Song dynasty scholar (1019–1086)

Sima Guang (司馬光 (Sīmǎ Guāng); 17 November 1019 – 11 October 1086), courtesy name Junshi (君實 (Jūnshí)), hao Yusou (迂叟 (Yūsŏu)), was a Chinese historian, politician, and writer. He was a high-ranking Song dynasty scholar-official who authored the Zizhi Tongjian, a monumental work of history.

Born into a family of officials, Sima Guang displayed remarkable intelligence from a young age and quickly rose through the ranks of the Song bureaucracy. His early career was marked by his work in government administration, where he gained a reputation for his meticulous scholarship and principled stance on state affairs. As a prominent official, he strongly opposed Wang Anshi's New Policies, arguing that they disrupted social stability and traditional governance. His criticisms led to his removal from political office when reformists held power.

After retiring from active politics, Sima devoted himself to historical research and writing. He spent years compiling and editing the Zizhi Tongjian, which he presented to Emperor Shenzong in 1084. In addition to his historical work, he advocated for the repeal of certain feudal institutions, promoting policies he believed would restore order and moral integrity to the empire. His legacy as a historian and political thinker had a lasting impact on Chinese historiography and conservative political thought.

==Early life and career==
Sima Guang was named after Guang Prefecture, his birthplace, and where his father Sima Chi (司馬池) served as a county magistrate. The Sima family were originally from Xia County in Shǎn Prefecture, and claimed descent from the 3rd century Cao Wei official Sima Fu. A famous anecdote relates the young Sima Guang saving a playmate who had fallen into an enormous vat full of water. As other children scattered in panic, Sima calmly picked up a rock and smashed a hole in the base of the pot. Water leaked out, and his friend was saved.

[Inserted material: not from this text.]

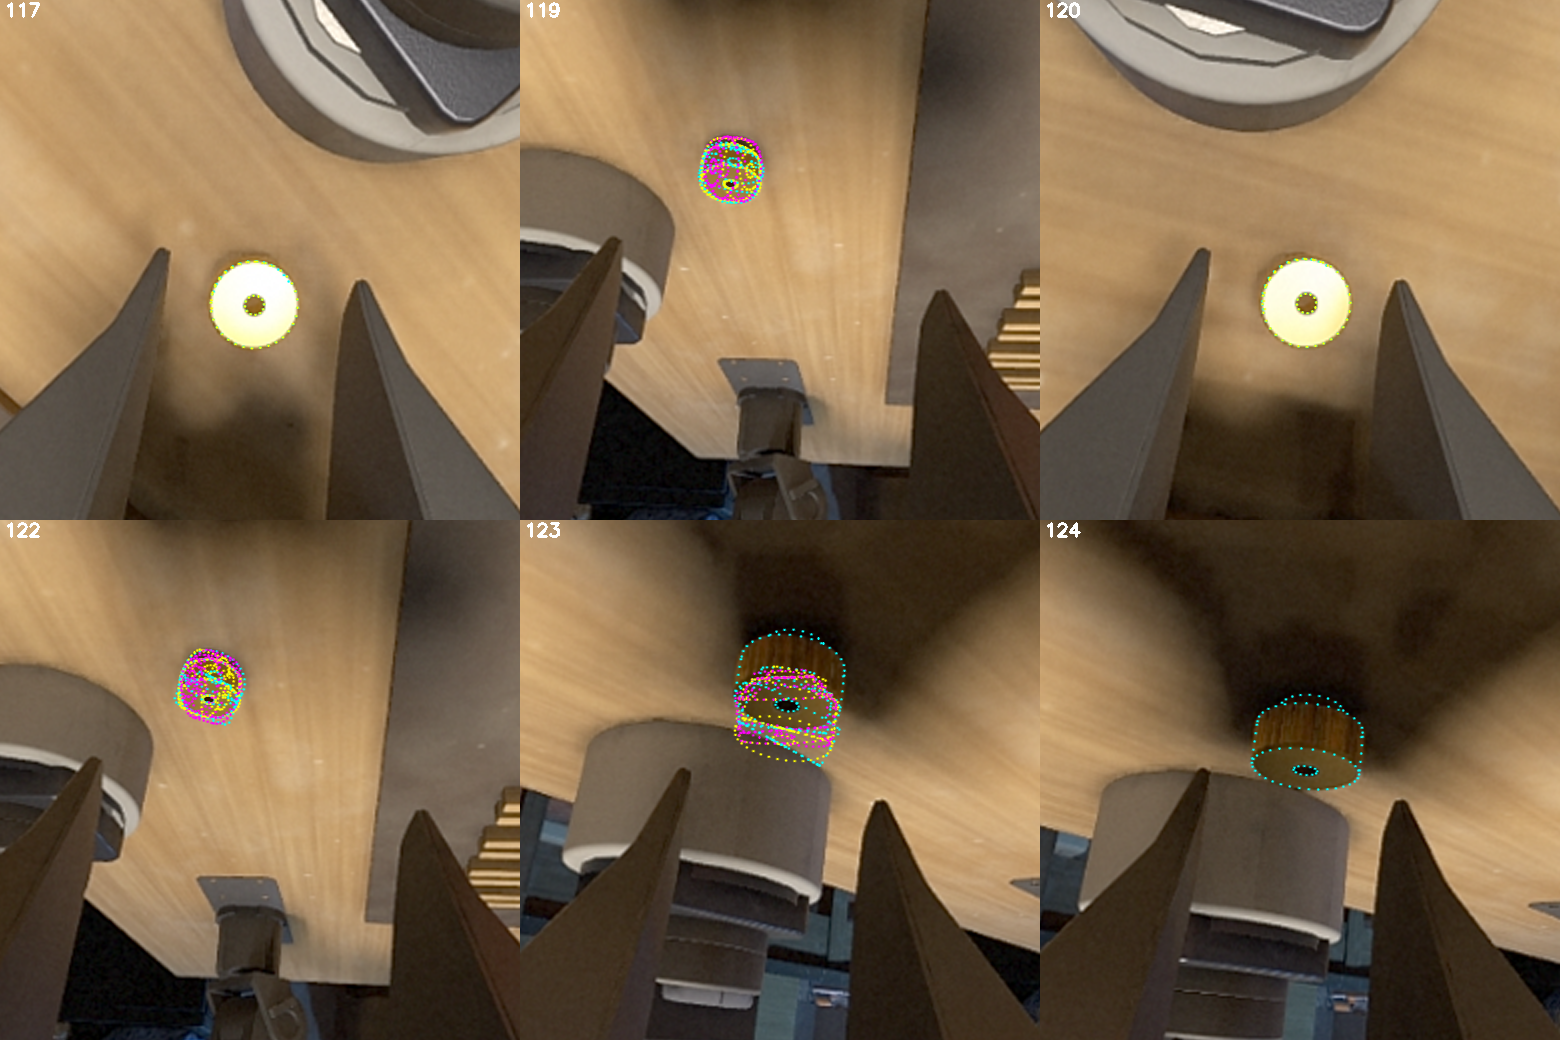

At the age of 6, Sima heard a lecture concerning the Zuo Zhuan, a work of history dating to the 4th century BC. Fascinated, he was able to retell the stories to his family when he returned home. He became an avid reader, "to the point of not recognizing hunger, thirst, coldness or heat".

Sima obtained early success as a scholar and officer. When he was barely twenty, he passed the Imperial examination with the highest rank of , and spent the next several years in official positions.

===Political ideology===
Sima believed that civilization was created when the sage kings transformed humans from their original animal state using hierarchical order, property rights, moral instruction, and penal law. He believed that the problem with government was not in its structure, but rather in the people that ran it. He wrote multiple memorials detailing how to make the government more effective and argued that his views were in accord with history (in contrast with Wang Anshi's emphasis on the Classics) and Heaven-and-Earth. A static and well-maintained country would, according to him, last forever. Accordingly, he disliked commercial growth (which he believed encouraged social change) and preferred a recommendation-based imperial examination system.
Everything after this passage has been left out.